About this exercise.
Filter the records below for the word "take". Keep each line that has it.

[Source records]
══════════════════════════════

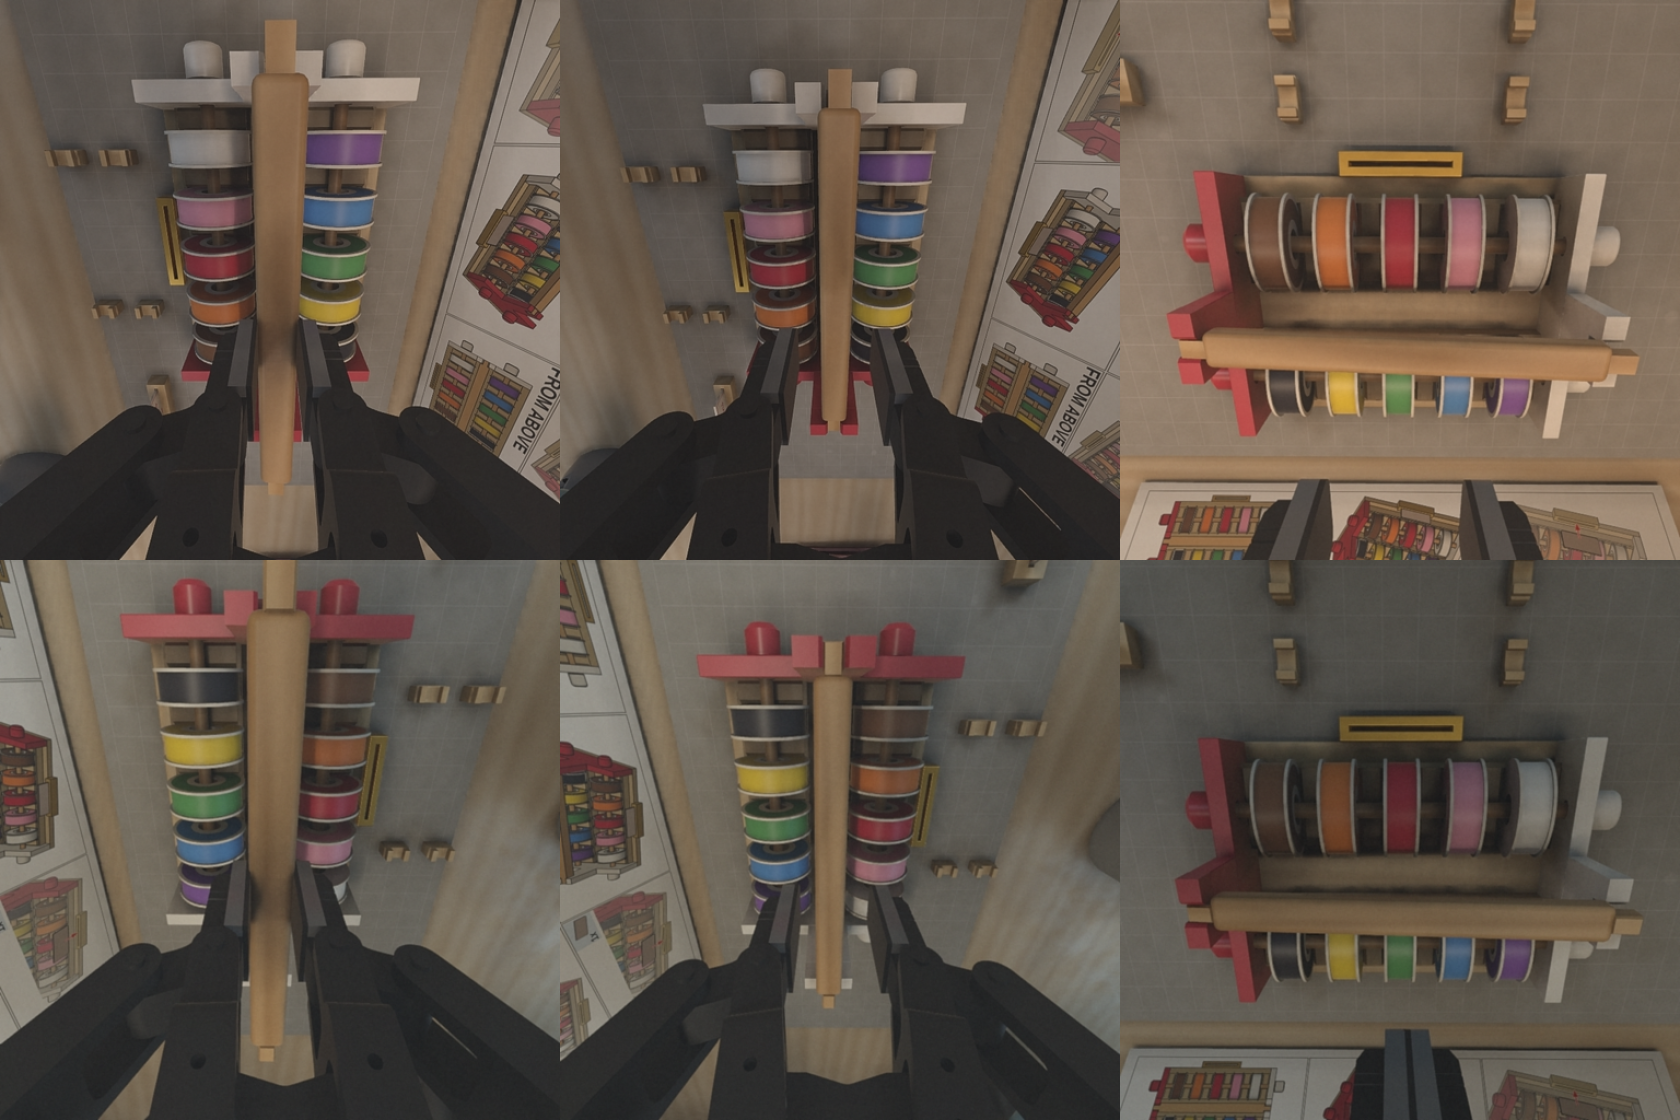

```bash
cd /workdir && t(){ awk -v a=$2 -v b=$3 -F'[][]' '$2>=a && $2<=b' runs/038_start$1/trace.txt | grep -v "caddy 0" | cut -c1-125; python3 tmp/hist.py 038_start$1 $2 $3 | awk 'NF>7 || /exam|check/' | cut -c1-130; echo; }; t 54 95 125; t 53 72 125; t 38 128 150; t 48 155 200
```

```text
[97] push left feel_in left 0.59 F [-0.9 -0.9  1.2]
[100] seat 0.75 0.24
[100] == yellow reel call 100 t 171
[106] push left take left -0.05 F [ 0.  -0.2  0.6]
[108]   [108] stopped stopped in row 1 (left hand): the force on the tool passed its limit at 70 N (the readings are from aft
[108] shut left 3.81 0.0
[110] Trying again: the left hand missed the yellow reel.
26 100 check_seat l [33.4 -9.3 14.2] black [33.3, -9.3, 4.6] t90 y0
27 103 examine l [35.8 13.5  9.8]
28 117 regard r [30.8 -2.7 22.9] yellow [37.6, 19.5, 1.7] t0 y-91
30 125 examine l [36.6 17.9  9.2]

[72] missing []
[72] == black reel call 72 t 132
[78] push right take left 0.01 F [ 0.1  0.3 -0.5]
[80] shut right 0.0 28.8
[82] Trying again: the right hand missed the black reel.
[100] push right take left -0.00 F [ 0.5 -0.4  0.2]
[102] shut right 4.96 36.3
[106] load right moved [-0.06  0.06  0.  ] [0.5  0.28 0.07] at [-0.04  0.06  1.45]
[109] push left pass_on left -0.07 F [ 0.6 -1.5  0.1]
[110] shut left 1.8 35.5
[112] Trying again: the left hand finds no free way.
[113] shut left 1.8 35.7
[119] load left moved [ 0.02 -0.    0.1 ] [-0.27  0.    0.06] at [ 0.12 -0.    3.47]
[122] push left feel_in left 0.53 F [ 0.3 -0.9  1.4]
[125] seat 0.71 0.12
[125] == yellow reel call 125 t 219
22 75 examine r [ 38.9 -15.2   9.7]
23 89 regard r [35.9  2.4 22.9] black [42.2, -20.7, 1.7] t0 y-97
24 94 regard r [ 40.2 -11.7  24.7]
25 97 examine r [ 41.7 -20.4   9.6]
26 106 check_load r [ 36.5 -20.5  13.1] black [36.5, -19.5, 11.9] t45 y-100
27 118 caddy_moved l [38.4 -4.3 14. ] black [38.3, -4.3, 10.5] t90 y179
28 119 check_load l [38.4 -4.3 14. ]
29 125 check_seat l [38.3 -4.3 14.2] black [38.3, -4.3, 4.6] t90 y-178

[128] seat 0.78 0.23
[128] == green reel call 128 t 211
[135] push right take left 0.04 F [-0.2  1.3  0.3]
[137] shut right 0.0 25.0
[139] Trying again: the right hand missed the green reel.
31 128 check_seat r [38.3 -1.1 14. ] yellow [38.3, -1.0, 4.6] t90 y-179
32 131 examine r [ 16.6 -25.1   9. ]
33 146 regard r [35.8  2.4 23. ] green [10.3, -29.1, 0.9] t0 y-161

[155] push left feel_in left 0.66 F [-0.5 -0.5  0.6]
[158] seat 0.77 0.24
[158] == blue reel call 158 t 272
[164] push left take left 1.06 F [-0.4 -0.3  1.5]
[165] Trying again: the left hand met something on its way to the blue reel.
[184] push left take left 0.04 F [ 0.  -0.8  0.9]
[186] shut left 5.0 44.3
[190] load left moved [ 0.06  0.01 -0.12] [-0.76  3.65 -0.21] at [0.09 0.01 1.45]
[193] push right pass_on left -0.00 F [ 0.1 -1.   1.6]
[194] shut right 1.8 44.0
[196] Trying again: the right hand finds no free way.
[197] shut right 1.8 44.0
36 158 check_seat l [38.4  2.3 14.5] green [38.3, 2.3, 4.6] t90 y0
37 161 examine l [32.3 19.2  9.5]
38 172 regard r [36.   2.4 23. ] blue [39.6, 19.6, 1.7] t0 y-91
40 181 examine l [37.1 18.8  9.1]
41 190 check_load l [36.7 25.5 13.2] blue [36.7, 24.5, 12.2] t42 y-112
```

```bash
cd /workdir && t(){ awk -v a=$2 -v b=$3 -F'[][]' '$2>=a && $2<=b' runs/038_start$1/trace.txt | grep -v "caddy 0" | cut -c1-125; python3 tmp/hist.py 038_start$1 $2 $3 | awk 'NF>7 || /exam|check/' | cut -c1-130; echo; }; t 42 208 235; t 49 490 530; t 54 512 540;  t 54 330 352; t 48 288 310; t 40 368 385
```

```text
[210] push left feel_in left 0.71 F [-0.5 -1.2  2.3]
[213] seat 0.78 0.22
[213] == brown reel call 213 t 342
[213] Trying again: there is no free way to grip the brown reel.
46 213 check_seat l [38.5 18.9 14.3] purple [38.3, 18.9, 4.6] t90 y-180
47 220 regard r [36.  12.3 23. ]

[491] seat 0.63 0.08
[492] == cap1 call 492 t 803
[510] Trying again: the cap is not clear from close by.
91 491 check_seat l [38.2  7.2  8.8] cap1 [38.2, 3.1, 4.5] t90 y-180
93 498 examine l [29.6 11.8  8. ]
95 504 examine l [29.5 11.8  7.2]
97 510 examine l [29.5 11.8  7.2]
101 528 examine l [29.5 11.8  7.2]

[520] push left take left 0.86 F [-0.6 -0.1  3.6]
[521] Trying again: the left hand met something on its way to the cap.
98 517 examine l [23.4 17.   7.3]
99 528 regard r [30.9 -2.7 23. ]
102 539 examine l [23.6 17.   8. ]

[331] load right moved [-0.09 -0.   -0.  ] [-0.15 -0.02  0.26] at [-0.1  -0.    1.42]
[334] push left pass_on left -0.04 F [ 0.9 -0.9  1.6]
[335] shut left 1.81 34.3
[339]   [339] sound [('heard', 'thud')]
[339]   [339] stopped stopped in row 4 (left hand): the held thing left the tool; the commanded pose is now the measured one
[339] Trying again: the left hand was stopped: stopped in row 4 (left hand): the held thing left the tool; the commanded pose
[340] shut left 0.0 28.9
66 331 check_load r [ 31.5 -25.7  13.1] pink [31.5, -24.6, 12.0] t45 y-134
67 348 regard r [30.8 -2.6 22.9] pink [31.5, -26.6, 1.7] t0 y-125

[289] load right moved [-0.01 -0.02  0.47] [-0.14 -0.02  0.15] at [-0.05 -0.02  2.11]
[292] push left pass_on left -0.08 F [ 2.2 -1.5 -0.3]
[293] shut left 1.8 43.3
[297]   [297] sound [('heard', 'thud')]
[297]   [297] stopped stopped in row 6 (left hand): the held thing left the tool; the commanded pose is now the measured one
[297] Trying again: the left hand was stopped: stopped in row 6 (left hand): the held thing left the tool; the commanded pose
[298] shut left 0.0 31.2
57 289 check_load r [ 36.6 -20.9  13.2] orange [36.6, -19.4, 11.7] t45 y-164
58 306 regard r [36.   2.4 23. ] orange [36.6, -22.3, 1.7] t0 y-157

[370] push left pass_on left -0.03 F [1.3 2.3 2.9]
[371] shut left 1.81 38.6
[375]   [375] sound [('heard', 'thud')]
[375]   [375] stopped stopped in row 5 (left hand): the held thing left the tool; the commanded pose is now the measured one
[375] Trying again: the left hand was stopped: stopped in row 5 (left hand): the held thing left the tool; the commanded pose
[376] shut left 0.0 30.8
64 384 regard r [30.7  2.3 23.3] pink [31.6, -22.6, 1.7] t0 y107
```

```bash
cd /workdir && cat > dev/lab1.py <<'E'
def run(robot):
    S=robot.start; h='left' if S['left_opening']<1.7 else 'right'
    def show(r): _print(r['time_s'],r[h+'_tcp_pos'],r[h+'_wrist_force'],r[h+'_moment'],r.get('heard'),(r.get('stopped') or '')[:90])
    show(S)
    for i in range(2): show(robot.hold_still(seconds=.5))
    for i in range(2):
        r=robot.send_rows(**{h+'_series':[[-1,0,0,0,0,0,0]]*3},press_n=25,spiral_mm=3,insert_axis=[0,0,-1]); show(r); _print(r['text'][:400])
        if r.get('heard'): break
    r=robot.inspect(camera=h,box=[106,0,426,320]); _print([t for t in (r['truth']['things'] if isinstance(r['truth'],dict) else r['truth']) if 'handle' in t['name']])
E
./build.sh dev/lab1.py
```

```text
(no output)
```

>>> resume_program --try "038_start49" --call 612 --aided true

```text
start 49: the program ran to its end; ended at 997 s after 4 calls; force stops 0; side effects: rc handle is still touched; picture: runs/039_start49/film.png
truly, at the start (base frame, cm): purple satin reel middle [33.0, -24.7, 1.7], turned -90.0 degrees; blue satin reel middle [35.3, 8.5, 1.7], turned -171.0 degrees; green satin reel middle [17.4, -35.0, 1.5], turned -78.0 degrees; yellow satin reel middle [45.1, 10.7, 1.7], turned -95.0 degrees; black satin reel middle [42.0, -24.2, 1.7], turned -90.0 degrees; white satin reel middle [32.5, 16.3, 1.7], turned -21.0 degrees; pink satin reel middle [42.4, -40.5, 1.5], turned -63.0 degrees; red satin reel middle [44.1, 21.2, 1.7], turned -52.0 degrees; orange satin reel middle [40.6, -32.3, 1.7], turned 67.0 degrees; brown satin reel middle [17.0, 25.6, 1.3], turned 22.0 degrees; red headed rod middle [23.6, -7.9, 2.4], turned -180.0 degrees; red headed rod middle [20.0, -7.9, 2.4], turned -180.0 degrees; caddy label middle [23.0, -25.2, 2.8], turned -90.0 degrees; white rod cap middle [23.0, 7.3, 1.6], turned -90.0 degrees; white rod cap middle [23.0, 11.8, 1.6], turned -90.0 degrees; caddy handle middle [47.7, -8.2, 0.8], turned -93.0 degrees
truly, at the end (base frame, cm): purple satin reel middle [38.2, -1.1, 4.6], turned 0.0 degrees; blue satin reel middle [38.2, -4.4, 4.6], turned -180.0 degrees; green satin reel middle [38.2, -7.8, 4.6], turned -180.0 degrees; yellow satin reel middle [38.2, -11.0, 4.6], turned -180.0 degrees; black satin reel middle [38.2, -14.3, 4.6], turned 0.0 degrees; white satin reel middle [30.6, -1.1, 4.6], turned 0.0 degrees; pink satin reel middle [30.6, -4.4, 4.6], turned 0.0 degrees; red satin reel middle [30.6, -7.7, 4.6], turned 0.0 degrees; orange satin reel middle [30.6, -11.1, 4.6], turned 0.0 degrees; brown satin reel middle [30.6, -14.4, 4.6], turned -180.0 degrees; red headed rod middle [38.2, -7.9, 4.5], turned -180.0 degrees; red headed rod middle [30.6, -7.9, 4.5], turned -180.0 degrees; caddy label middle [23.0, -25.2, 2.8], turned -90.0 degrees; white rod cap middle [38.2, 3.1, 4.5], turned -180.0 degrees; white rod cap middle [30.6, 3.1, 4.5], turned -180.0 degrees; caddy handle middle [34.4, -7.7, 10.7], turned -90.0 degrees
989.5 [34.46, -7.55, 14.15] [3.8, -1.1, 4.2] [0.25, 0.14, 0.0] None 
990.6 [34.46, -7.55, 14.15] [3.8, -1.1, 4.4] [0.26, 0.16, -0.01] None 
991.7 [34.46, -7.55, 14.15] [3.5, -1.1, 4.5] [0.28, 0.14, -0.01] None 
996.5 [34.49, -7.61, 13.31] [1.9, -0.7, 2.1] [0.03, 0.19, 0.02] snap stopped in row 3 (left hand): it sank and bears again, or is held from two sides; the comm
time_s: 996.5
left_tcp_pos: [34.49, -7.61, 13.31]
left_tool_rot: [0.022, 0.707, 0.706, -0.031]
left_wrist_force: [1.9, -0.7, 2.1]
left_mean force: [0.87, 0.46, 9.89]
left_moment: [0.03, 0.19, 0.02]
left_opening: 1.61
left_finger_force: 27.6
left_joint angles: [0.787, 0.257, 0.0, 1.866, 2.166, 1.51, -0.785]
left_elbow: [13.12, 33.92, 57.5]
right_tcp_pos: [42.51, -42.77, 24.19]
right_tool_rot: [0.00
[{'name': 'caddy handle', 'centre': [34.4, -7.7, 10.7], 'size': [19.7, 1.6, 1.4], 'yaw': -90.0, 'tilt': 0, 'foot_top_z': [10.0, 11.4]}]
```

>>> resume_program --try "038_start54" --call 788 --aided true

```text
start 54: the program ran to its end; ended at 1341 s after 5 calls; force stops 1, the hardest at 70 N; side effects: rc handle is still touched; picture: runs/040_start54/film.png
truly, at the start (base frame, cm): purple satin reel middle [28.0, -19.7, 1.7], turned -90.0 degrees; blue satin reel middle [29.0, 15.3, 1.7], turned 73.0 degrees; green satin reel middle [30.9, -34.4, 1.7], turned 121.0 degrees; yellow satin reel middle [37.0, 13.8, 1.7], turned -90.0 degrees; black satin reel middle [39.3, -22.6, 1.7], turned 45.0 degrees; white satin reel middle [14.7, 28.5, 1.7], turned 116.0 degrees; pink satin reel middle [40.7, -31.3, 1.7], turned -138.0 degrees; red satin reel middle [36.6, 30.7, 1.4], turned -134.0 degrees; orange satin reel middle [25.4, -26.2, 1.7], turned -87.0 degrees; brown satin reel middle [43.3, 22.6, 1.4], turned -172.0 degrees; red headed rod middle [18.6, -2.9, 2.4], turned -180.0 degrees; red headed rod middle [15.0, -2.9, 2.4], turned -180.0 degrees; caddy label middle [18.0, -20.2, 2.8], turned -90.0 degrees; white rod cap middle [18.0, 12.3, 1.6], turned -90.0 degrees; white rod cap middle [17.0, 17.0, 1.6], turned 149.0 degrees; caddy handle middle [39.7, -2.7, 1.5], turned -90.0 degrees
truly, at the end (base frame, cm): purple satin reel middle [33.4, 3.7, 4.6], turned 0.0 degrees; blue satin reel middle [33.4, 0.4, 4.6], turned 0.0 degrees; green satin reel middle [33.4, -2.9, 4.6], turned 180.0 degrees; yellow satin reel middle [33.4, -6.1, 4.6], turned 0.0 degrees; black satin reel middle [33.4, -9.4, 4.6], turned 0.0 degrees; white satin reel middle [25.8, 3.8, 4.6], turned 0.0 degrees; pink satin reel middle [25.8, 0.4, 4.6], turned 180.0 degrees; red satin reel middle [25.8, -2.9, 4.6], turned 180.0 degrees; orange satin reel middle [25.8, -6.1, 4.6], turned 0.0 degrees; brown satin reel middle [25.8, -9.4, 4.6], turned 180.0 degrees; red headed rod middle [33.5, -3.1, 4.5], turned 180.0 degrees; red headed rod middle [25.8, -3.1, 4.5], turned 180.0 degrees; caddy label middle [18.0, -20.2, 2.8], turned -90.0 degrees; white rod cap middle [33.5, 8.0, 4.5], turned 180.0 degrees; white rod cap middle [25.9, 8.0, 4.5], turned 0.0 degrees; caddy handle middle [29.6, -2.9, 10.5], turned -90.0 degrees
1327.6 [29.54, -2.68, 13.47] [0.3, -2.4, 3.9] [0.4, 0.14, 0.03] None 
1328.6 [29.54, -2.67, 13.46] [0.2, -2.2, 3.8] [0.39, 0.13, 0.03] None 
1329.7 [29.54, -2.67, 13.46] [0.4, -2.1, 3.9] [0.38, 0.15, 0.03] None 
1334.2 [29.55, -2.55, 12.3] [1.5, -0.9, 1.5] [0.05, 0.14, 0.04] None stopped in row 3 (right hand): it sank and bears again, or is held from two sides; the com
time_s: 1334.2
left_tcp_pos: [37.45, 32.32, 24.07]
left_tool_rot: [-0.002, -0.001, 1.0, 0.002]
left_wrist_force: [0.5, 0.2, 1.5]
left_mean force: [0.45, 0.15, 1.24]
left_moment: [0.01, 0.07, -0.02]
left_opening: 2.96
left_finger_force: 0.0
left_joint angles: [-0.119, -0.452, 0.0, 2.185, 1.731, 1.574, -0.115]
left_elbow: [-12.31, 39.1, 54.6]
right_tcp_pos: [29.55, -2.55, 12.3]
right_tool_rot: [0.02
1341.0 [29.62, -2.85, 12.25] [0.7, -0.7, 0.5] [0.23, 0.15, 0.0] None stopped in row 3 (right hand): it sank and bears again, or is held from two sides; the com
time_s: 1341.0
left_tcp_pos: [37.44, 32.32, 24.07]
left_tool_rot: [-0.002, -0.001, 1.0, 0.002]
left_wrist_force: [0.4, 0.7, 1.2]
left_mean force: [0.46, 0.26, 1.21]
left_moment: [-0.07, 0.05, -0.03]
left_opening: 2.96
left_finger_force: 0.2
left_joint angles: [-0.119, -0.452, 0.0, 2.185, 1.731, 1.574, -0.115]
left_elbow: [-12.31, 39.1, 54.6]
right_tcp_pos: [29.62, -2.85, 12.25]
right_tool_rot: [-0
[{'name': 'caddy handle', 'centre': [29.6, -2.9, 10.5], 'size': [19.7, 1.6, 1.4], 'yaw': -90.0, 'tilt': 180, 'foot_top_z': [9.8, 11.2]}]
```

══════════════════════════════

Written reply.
[106] push left take left -0.05 F [ 0.  -0.2  0.6]
[78] push right take left 0.01 F [ 0.1  0.3 -0.5]
[100] push right take left -0.00 F [ 0.5 -0.4  0.2]
[135] push right take left 0.04 F [-0.2  1.3  0.3]
[164] push left take left 1.06 F [-0.4 -0.3  1.5]
[184] push left take left 0.04 F [ 0.  -0.8  0.9]
[520] push left take left 0.86 F [-0.6 -0.1  3.6]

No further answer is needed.